O “Quadratura do Círculo” desta semana tratou largamente do Orçamento
de Estado e da controvérsia em torno das suas eventuais feridas de
inconstitucionalidade. Teve, a meu ver, três momentos especialmente dignos de
registo. O primeiro é resumível numa questão essencial deixada no ar por
António Costa: “Uma das coisas mais curiosas que a História há de um
dia explicar é como é que uma crise financeira se converteu numa crise das
dívidas soberanas”. Têmo-la tratado assiduamente neste espaço, mas será da
máxima pertinência que procuremos prosseguir na sua dissecação e clarificação.
O segundo momento decorreu da leitura da
situação política longamente desenvolvida por Pacheco Pereira. Tento seguidamente sintetizá-la
numa dúzia de curtos tópicos:
·
A recente aprovação de um orçamento “inexequível”.
·
Um orçamento que vai ser um “fator de perturbação
política profunda” e ameaçar seriamente “a própria sobrevivência do Governo”.
·
Um orçamento com “uma solução unanimemente criticada,
até por uma parte da Troika”.
·
“Quando este orçamento cair em cima das pessoas, as
pessoas vão deixar de ter vida económica”.
·
“O que o primeiro-ministro anunciou na entrevista é um
novo pacote de austeridade, não tem outro nome, não adianta virem com tretas
sobre a refundação do Estado”.
·
“Este programa só se percebe se o seu sujeito for
outro, para além deste Governo”.
·
A exemplificação com um banco alemão que tenha
emprestado dinheiro a Portugal e que, compreensivelmente, quer receber esse
dinheiro: ele “está-se absolutamente marimbando (…) sobre como é que os portugueses
vivem ou não vivem (…), ele quer que o país tenha excedentes para poder pagar a
dívida”.
·
A ideia de que, à pura necessidade do banco, se
acrescenta uma “dimensão política”, da senhora Merkel à Europa.
·
“Este discurso político não vê a gravidade da situação”
e
corresponde a uma política que “tem um único objetivo, que é garantir que nós
tenhamos dinheiro para pagar as dívidas”.
·
“Nós estamos no mesmo caminho da Grécia com um atraso
de um ano ou dois”.
·
A explicitação de que este plano não tem lógica
económica, social, política, portuguesa, nem sequer uma verdadeira lógica
ideológica – ele só se percebe “da necessidade do sistema financeiro que se lhe
pague”, “uma lógica pura de credor”.
·
“E como os credores estão representados ao mais alto nível
pelo primeiro-ministro – que anda um bocado a ver navios nesta coisa, mas que
incorporou esta realidade e não tem outra – e o ministro das Finanças – que a
incorpora inteiramente –, isto vai dar torto”…
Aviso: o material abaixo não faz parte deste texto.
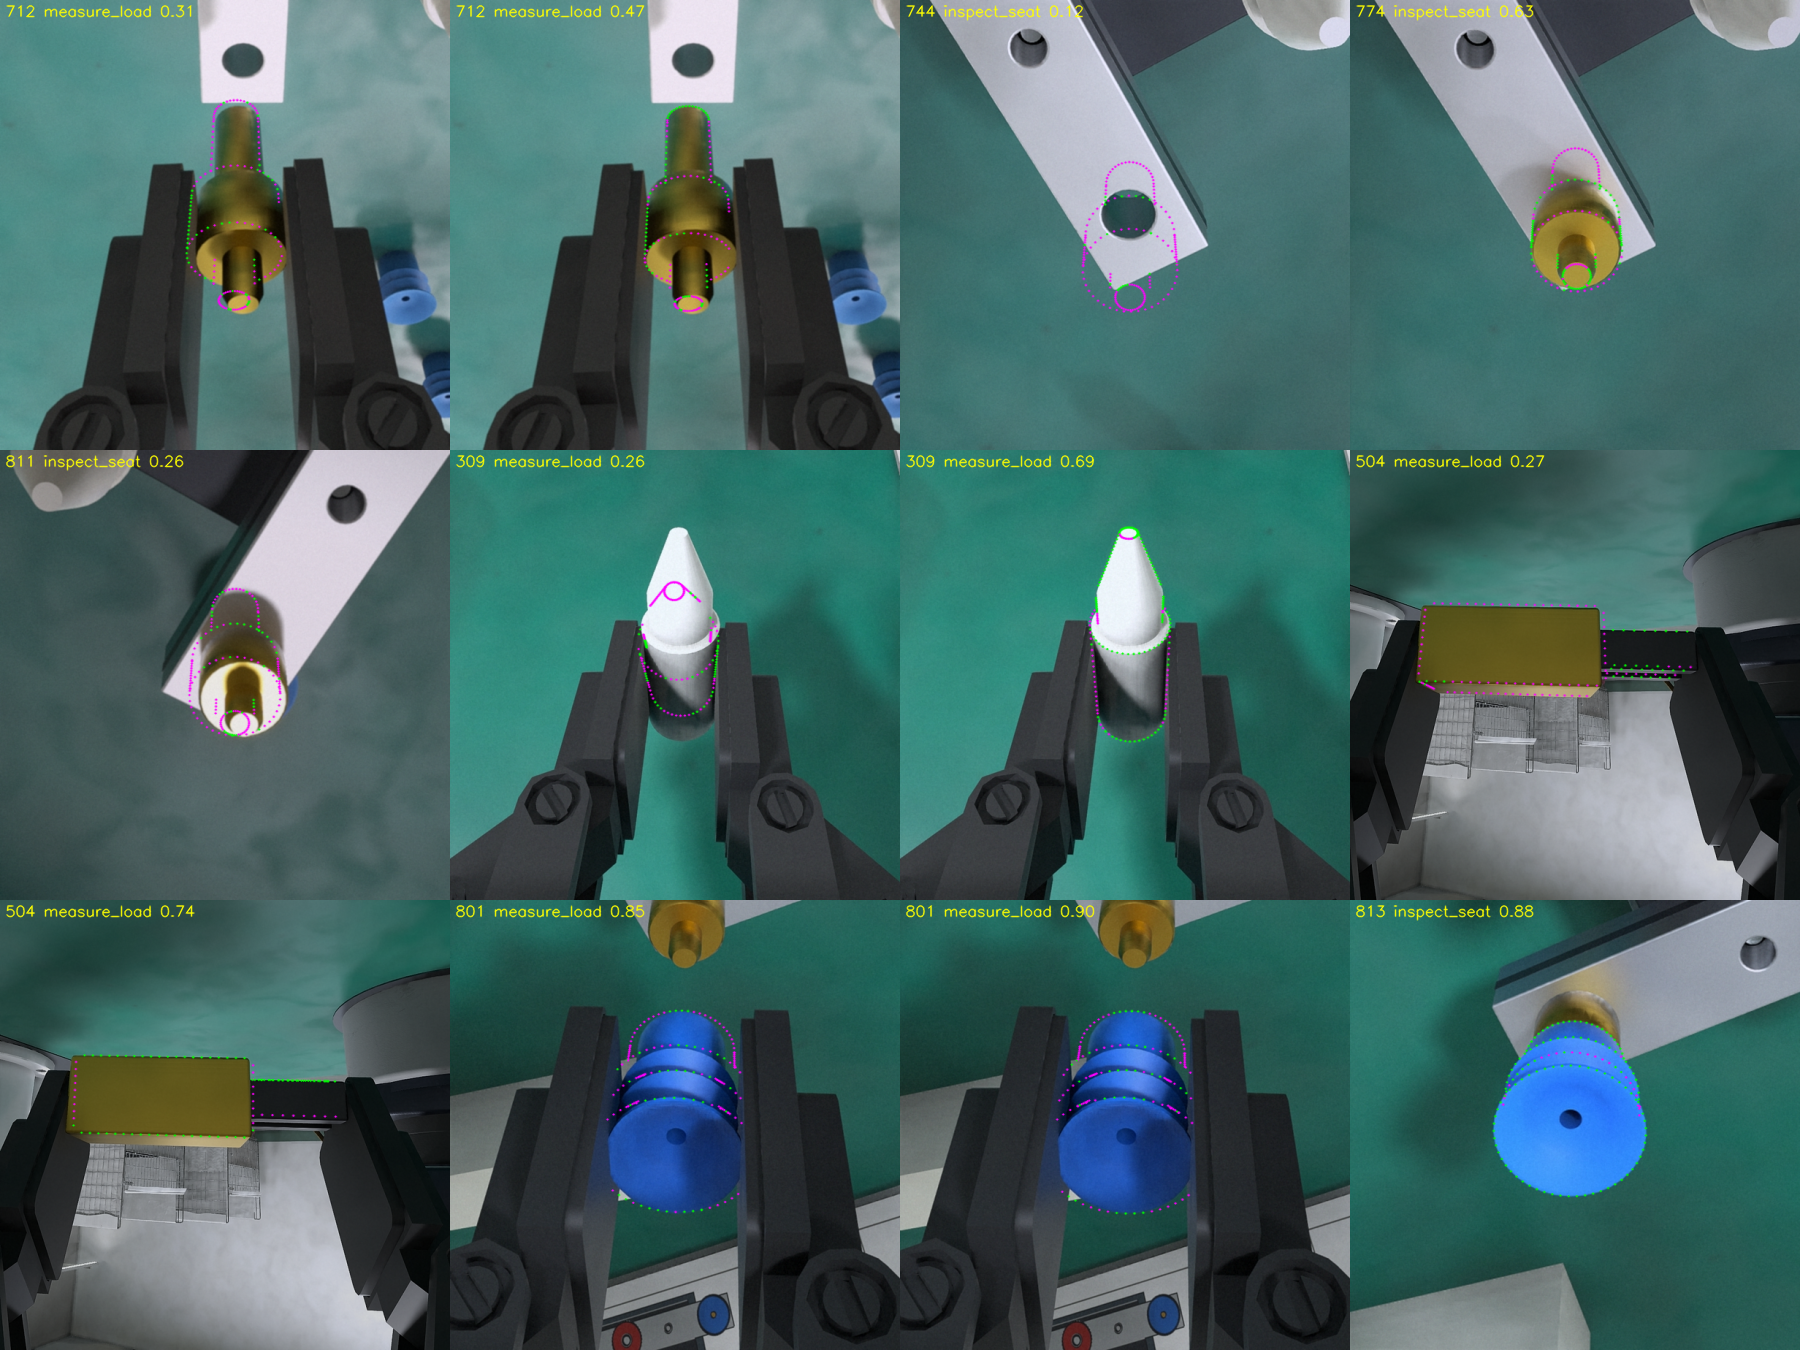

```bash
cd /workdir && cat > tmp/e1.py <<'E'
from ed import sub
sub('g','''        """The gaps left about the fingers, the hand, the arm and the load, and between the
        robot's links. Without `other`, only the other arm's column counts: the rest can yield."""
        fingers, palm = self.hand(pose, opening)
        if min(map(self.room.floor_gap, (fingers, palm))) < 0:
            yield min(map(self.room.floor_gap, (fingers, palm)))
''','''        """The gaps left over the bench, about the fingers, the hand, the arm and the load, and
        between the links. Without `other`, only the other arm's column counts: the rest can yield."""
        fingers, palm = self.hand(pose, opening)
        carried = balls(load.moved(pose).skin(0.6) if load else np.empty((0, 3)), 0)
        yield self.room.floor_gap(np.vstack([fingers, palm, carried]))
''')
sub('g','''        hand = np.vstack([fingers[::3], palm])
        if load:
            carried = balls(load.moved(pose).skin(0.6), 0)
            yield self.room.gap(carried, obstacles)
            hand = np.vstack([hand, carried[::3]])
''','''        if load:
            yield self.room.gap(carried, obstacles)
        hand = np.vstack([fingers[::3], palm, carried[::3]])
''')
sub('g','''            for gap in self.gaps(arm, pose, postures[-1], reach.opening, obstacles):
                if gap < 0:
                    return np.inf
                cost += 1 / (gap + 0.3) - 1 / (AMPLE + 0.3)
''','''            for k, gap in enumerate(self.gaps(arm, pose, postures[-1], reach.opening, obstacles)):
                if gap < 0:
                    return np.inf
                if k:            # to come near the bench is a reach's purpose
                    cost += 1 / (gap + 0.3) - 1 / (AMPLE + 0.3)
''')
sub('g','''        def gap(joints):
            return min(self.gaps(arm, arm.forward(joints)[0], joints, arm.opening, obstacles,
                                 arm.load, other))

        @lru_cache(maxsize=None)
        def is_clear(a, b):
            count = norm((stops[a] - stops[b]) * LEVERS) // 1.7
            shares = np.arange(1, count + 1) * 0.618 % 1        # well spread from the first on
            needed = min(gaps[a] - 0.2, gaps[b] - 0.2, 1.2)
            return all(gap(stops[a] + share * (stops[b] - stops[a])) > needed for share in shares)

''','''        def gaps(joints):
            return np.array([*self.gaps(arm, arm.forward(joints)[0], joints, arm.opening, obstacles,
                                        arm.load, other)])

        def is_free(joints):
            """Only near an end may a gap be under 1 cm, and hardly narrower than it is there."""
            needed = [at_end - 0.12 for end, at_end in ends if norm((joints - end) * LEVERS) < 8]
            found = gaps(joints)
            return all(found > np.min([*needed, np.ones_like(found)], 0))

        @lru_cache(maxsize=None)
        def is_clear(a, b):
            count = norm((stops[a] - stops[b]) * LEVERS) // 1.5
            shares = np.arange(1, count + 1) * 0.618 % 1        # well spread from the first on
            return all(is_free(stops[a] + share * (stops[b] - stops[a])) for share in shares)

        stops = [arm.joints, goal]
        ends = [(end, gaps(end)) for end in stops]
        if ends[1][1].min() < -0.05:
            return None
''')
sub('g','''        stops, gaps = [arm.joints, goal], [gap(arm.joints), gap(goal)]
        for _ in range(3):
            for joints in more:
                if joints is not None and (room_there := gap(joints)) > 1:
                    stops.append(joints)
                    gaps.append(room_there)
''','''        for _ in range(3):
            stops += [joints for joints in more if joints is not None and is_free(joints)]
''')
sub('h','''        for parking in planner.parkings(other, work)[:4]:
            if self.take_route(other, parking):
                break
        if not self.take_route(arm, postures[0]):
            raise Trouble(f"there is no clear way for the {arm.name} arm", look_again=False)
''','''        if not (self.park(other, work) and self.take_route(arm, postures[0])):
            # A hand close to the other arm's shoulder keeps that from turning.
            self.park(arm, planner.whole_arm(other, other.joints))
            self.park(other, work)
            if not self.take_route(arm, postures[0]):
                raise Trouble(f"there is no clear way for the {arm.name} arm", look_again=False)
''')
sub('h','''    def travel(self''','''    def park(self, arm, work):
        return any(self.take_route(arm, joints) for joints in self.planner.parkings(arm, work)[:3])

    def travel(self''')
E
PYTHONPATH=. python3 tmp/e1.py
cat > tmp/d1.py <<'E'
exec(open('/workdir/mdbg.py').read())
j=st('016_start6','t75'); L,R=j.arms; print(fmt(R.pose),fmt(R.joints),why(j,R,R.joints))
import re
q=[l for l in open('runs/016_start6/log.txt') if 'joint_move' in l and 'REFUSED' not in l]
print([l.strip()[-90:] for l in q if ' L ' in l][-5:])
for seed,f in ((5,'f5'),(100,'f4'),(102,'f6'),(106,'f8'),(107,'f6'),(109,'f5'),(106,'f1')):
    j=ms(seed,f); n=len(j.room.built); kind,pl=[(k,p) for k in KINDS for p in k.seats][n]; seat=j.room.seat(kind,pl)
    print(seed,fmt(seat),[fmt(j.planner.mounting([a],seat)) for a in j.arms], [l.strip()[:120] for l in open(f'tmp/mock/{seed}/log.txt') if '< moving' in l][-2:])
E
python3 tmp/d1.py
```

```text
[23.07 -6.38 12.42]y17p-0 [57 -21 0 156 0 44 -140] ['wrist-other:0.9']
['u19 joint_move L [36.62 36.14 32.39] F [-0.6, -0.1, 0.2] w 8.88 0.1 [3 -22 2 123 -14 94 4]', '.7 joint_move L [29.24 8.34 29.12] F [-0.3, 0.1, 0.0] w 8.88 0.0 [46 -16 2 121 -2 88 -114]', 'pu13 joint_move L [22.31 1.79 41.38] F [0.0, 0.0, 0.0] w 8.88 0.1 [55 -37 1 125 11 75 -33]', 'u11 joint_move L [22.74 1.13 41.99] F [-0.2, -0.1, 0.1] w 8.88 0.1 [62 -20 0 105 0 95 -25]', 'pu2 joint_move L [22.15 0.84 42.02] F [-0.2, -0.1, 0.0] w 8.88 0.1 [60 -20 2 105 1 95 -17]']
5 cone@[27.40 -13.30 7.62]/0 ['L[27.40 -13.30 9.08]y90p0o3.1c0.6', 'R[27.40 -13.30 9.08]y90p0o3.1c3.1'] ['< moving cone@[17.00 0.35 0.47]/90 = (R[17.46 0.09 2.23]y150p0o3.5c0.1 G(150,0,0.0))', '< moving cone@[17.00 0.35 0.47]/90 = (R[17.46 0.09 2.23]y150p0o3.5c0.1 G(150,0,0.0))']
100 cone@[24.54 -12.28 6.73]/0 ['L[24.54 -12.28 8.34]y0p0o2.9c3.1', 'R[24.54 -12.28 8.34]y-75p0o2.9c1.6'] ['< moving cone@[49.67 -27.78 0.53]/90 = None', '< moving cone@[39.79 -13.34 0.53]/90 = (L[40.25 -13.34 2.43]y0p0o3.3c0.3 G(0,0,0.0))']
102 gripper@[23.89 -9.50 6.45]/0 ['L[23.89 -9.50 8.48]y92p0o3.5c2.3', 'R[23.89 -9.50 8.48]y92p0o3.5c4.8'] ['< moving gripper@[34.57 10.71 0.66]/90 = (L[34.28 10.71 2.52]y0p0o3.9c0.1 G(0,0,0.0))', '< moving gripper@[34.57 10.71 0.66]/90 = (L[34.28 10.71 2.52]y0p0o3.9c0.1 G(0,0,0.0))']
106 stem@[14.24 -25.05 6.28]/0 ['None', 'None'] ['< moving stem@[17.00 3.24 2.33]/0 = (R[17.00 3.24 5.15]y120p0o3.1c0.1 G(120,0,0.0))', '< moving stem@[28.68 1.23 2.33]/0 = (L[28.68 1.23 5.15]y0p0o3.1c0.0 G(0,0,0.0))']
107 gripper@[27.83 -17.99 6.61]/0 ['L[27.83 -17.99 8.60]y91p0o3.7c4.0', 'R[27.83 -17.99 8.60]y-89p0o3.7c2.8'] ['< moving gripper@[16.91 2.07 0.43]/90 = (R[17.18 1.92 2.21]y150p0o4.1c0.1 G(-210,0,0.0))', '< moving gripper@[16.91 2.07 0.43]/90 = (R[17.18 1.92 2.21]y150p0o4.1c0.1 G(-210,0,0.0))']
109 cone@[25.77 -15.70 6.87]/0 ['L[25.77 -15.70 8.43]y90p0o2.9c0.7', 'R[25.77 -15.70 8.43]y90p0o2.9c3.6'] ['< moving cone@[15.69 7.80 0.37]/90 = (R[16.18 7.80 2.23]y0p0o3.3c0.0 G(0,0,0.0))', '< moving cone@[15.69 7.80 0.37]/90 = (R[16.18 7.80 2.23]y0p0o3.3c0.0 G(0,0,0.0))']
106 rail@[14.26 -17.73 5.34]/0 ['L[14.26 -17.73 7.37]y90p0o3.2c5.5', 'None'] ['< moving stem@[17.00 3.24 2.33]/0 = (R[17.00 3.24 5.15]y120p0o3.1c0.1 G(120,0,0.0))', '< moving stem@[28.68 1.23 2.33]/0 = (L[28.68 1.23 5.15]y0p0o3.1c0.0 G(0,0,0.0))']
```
O terceiro momento que selecionei nasce das críticas contundentes
de Pacheco Pereira ao Partido Socialista, designadamente “frouxo” e “sem nexo”
enquanto oposição. Ao que António Costa reagiu com graça, nestes termos:
“Eu
não posso acompanhar, obviamente, o Pacheco Pereira nos termos em que ele
costuma falar sobre o PS. Mas há aqui uma diferença de fundo entre nós: é que o
Pacheco Pereira é estruturalmente um radical e eu, de facto, sou
estruturalmente um reformista.” Muito bom!